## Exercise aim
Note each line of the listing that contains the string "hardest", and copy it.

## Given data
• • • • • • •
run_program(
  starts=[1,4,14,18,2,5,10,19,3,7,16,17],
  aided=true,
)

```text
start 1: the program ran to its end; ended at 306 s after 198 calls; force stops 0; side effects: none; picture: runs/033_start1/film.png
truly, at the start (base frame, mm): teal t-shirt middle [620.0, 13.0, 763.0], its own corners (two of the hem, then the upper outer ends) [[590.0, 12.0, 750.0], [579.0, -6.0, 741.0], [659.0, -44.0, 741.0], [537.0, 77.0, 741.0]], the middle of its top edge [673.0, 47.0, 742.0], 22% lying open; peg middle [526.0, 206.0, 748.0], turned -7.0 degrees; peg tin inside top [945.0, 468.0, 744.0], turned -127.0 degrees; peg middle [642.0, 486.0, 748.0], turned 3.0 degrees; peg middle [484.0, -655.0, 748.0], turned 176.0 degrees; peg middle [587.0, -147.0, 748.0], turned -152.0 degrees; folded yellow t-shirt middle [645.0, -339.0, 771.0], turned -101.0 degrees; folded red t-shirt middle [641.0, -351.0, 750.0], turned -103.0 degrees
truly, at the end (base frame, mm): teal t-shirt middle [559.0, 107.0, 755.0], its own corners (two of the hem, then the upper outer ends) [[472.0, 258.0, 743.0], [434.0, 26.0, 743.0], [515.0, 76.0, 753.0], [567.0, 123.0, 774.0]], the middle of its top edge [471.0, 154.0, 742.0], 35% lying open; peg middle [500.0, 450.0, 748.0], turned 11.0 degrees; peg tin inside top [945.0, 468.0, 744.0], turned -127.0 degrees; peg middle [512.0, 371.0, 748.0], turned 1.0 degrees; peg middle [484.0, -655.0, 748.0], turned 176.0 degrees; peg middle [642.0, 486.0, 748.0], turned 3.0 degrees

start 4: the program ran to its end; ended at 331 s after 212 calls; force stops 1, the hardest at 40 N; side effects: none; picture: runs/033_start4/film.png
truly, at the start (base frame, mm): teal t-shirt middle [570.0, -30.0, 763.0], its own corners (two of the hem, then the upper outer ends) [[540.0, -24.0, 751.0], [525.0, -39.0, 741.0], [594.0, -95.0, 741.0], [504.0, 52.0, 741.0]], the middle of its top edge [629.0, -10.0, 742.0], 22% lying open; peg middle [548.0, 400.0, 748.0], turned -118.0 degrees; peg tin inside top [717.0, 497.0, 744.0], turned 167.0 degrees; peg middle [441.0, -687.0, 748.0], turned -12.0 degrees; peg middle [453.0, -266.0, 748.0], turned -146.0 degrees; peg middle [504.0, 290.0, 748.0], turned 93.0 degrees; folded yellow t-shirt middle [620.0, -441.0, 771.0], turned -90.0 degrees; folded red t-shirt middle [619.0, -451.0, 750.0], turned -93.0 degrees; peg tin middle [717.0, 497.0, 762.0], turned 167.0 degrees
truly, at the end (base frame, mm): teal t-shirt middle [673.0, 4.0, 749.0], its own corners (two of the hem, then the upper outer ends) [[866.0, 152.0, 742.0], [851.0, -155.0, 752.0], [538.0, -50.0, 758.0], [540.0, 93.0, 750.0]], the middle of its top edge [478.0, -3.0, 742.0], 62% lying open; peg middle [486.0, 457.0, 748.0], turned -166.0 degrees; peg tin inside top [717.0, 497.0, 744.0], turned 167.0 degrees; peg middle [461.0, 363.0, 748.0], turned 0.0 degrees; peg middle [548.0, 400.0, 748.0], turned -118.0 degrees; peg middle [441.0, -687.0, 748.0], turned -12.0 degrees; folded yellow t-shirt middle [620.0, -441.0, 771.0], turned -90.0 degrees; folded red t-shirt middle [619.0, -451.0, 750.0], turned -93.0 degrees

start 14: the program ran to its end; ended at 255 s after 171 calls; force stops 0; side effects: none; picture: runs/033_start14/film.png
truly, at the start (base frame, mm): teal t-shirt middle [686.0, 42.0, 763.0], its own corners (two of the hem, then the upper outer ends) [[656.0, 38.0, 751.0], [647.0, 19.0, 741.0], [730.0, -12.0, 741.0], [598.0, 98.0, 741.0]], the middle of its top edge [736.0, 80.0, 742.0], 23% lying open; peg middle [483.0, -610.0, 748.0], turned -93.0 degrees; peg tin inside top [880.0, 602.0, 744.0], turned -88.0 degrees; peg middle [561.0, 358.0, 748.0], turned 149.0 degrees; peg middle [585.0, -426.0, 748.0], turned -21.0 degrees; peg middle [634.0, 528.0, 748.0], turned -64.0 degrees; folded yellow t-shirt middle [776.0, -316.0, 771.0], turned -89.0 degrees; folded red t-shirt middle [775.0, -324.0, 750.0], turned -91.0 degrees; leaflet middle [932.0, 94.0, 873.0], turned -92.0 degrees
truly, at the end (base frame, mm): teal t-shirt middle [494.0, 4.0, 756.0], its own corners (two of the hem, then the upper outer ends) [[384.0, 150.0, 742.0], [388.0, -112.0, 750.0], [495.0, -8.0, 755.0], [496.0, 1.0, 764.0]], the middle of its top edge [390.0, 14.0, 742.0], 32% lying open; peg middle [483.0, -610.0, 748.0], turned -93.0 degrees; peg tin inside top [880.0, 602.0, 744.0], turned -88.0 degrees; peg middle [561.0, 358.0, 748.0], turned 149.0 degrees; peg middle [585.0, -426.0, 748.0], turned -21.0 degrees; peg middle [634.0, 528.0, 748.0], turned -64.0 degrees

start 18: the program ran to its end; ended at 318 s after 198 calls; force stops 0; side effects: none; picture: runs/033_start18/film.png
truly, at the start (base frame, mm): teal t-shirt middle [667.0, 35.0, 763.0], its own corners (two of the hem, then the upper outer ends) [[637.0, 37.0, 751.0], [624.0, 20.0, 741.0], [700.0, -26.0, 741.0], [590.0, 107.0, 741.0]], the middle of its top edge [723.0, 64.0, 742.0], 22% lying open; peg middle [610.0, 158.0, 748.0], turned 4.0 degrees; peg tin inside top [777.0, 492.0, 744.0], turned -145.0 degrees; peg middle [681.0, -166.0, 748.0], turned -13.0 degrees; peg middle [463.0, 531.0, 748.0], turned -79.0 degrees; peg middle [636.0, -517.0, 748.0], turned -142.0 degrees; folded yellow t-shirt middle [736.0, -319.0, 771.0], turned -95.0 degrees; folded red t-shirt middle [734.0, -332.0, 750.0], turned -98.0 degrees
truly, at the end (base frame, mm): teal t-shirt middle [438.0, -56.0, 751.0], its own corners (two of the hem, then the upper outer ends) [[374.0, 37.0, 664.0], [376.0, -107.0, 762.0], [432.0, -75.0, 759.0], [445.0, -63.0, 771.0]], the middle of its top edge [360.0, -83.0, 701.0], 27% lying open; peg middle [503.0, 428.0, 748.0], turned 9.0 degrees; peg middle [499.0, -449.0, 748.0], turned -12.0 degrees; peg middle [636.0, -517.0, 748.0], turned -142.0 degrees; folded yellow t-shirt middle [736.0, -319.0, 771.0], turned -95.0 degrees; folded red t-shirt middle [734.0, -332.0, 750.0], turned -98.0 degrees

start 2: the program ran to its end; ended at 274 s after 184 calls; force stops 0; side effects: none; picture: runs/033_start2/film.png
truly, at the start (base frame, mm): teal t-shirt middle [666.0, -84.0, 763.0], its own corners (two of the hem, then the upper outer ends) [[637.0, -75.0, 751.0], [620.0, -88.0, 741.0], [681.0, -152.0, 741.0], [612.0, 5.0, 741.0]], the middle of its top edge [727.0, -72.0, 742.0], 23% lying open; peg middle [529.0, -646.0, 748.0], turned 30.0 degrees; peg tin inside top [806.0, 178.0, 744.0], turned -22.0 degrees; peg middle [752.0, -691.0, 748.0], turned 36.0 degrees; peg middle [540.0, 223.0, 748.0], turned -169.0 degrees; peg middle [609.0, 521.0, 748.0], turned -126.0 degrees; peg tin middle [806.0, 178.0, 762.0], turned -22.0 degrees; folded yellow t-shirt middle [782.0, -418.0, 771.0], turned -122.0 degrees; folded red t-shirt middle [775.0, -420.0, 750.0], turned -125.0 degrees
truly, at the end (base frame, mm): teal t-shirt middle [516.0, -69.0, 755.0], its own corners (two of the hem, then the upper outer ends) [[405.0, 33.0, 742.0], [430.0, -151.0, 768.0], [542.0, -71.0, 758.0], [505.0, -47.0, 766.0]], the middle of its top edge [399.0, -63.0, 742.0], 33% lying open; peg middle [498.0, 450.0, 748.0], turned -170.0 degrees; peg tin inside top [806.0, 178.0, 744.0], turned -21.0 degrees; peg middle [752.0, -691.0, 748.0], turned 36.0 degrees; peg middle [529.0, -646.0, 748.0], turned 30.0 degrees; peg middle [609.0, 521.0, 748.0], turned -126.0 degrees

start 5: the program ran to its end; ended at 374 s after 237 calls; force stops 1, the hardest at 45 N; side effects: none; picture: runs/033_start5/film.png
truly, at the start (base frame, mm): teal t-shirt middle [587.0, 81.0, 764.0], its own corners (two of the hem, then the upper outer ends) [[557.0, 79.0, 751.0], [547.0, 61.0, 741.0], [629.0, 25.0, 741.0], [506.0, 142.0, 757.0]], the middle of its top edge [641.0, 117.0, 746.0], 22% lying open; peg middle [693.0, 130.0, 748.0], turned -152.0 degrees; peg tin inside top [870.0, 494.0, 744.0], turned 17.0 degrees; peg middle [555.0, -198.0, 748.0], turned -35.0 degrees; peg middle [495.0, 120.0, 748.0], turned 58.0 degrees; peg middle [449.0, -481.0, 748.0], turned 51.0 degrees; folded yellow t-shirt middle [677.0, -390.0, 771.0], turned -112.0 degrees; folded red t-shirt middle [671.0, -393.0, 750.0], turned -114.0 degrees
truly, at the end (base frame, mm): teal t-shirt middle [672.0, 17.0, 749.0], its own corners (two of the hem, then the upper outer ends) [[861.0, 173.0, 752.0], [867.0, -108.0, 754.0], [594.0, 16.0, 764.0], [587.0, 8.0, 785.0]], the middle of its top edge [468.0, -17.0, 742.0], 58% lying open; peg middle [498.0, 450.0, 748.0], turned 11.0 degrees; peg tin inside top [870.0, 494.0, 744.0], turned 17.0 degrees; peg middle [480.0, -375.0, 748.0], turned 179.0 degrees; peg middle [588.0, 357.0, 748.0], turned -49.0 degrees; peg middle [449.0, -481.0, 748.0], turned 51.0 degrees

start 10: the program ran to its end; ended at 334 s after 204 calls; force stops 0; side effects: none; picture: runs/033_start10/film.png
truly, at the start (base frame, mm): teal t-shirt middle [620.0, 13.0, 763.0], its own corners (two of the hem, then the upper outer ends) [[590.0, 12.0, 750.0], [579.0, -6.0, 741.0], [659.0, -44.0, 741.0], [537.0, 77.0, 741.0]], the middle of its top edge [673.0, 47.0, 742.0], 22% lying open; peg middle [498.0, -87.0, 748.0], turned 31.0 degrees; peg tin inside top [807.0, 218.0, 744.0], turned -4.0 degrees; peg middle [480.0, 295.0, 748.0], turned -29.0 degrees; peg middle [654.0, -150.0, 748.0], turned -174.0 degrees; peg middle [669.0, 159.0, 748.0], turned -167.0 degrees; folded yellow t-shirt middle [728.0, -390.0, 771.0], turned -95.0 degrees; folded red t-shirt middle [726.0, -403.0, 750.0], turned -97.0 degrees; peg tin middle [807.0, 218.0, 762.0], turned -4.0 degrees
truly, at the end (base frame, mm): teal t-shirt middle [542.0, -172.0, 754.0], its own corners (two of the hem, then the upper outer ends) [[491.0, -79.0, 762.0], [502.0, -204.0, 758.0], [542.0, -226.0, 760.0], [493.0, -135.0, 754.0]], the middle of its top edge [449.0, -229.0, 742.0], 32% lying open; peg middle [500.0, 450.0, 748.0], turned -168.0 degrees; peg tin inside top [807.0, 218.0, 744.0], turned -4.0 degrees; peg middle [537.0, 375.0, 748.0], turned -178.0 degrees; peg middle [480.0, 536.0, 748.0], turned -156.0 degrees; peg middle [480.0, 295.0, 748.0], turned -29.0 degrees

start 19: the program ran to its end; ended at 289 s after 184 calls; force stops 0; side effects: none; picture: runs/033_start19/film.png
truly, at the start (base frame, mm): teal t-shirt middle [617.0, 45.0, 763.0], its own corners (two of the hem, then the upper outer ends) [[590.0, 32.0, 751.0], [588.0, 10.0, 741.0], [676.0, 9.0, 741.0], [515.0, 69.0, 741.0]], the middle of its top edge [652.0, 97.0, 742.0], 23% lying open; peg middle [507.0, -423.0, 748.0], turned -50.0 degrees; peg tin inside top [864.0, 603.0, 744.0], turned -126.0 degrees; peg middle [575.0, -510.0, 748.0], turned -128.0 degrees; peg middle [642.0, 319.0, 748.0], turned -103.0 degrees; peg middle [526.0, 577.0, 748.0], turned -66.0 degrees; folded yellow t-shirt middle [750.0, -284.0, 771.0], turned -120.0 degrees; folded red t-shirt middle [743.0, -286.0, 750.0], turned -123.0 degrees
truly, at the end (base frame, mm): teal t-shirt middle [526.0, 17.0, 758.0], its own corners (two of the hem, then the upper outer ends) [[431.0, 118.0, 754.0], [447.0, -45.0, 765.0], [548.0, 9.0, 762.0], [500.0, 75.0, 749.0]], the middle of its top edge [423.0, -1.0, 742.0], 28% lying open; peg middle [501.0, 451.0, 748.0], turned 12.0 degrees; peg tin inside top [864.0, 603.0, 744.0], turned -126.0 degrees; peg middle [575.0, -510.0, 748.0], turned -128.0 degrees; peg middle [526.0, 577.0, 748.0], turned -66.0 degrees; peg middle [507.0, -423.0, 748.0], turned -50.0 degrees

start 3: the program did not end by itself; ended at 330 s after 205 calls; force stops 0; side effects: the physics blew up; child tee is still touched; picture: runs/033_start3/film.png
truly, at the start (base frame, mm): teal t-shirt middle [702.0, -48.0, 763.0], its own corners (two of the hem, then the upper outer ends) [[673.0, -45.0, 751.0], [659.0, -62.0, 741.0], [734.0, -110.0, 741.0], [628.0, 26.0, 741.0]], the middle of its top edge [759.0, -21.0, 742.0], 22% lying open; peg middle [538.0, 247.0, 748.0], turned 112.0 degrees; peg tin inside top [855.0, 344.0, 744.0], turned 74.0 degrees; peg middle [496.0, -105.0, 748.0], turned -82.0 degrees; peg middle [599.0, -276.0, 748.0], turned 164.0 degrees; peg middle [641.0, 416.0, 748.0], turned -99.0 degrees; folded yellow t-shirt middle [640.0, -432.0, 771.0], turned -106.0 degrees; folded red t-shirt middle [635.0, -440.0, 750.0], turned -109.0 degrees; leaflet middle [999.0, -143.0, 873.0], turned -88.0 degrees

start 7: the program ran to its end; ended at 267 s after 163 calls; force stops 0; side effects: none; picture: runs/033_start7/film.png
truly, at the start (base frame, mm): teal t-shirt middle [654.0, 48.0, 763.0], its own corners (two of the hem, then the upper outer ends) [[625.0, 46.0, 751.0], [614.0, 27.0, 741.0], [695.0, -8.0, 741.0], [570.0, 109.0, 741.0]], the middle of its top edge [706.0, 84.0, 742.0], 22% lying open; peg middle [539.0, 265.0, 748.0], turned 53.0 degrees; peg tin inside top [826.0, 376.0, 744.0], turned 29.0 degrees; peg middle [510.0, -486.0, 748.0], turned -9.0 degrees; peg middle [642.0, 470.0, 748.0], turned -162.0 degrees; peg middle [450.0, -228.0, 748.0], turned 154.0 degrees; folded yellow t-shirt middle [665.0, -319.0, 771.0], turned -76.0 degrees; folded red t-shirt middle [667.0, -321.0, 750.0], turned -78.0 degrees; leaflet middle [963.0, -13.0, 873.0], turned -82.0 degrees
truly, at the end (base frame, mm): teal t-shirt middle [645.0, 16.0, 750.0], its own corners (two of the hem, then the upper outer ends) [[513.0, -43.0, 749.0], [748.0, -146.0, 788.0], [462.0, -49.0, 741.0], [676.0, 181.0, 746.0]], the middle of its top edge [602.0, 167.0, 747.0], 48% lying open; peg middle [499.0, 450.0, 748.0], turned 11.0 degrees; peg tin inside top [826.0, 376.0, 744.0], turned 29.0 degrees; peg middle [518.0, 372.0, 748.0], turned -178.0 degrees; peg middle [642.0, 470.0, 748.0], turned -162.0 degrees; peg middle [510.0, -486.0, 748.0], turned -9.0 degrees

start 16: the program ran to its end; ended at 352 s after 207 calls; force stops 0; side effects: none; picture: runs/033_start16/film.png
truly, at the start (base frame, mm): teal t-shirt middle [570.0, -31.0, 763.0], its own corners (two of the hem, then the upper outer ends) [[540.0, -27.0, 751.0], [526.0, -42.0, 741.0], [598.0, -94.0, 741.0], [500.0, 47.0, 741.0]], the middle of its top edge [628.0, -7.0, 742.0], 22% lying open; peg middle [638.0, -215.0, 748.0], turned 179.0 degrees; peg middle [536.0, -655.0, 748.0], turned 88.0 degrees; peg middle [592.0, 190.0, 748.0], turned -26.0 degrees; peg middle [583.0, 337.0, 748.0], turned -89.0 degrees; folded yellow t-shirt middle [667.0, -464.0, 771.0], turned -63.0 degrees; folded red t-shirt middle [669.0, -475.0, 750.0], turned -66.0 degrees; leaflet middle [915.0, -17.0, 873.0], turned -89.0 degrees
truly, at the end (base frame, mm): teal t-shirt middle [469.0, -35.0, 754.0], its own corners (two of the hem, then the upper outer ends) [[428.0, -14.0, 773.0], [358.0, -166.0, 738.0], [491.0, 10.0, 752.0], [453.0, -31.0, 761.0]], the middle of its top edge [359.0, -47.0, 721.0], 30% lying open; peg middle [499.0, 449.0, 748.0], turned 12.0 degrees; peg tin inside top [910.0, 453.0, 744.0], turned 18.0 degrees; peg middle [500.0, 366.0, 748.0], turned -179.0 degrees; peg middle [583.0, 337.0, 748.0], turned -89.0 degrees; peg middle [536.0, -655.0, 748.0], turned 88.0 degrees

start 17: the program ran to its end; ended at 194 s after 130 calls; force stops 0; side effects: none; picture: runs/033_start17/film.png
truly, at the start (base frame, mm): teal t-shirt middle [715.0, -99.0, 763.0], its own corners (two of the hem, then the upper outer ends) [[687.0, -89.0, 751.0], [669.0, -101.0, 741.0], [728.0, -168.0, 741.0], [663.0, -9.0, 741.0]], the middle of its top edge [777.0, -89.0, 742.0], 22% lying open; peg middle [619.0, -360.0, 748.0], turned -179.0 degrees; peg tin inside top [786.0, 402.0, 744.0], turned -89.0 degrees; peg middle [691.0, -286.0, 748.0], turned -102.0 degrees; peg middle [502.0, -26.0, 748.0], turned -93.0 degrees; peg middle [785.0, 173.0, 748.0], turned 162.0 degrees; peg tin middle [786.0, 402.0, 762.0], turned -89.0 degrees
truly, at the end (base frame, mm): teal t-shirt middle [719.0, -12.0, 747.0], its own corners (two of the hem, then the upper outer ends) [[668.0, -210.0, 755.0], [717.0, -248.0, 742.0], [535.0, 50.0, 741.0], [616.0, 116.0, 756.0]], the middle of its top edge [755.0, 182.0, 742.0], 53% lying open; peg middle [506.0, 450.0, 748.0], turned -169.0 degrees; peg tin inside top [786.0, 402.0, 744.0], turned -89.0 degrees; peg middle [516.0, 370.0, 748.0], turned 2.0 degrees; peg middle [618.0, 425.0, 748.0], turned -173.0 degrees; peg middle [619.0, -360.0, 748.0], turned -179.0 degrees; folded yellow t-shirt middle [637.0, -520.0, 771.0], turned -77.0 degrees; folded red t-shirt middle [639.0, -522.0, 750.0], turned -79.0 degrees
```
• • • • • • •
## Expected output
start 4: the program ran to its end; ended at 331 s after 212 calls; force stops 1, the hardest at 40 N; side effects: none; picture: runs/033_start4/film.png
start 5: the program ran to its end; ended at 374 s after 237 calls; force stops 1, the hardest at 45 N; side effects: none; picture: runs/033_start5/film.png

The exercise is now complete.